Ten little words that make all the difference

Blue Ribbon News special contributor and author Maren Schmidt

As soon as my southern drawl is detected, I am usually greeted with something like, ”Aren’t you from the South?  Southerners are so polite.”  Folks from all over the world marvel at our use of “yes, ma’am” and “no, sir”. 

My imagination is not large enough to consider growing up and not saying “yes, ma’am”.  As I entered my teen-age years, I found that among my peers, please and thank you’s were reserved only for authority figures.  The older I got, the every day grace and courtesy of saying a few kind words seemed to all but disappear.

Twenty-five years ago, I made a radical departure from my Southern roots.  Instead of teaching my children “yes, ma’am” and “no, sir”, we used the phrases, “yes, please” and “no, thank you” as I considered these words to show regard across intergenerational lines.  My desire was for these phrases to communicate respect and kindness not only to elders, but also to family members, friends and associates, for a lifetime.

Being savvy in the social graces is called emotional or social intelligence.  Emotional awareness and interpersonal skills are seen as significant factors in the successful relationships of all kinds.  Knowing the right word to say at the right time to the right person, well, wouldn’t that be fabulous?

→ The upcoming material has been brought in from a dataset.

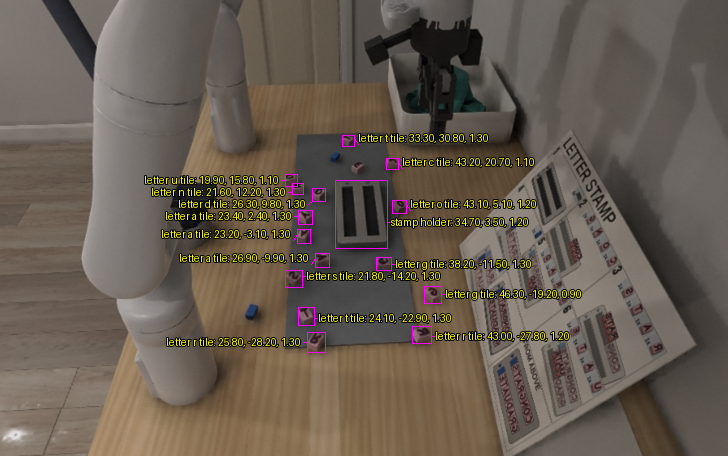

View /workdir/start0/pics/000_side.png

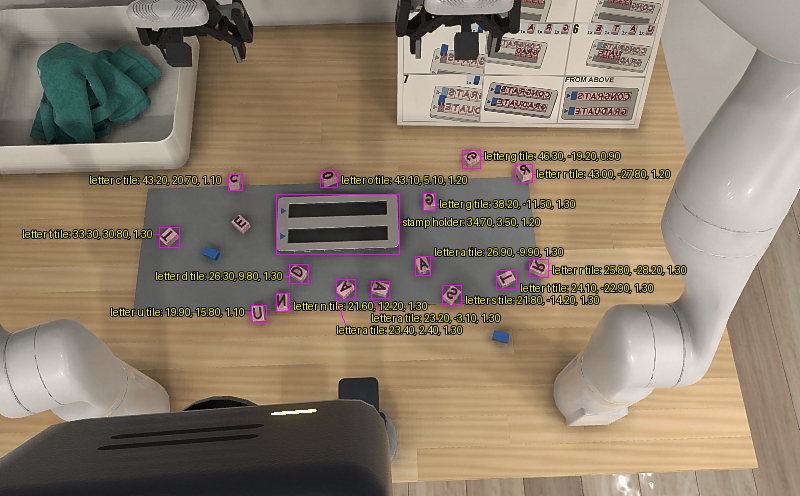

Stephen Covey in The 8th Habit says that when he visits with children he encourages them to learn ten words, or four phrases, that will help guarantee that they’ll get what they want from other people, when these words are used in a desire to be of service to others.

Covey’s four phrases are–please; thank you; I love you; and, how may I help?

Ten amazing words.  When we use these words, the rough edges of a situation seem to go smooth. 

Next time you are in line at the grocery store or fast food restaurant, notice how many people say please and thank you, how can I help, and I appreciate you (which is a way to say I love you to those who need it but whom we might not know that well).

There are times we might be lucky enough to hear all four phrases at once.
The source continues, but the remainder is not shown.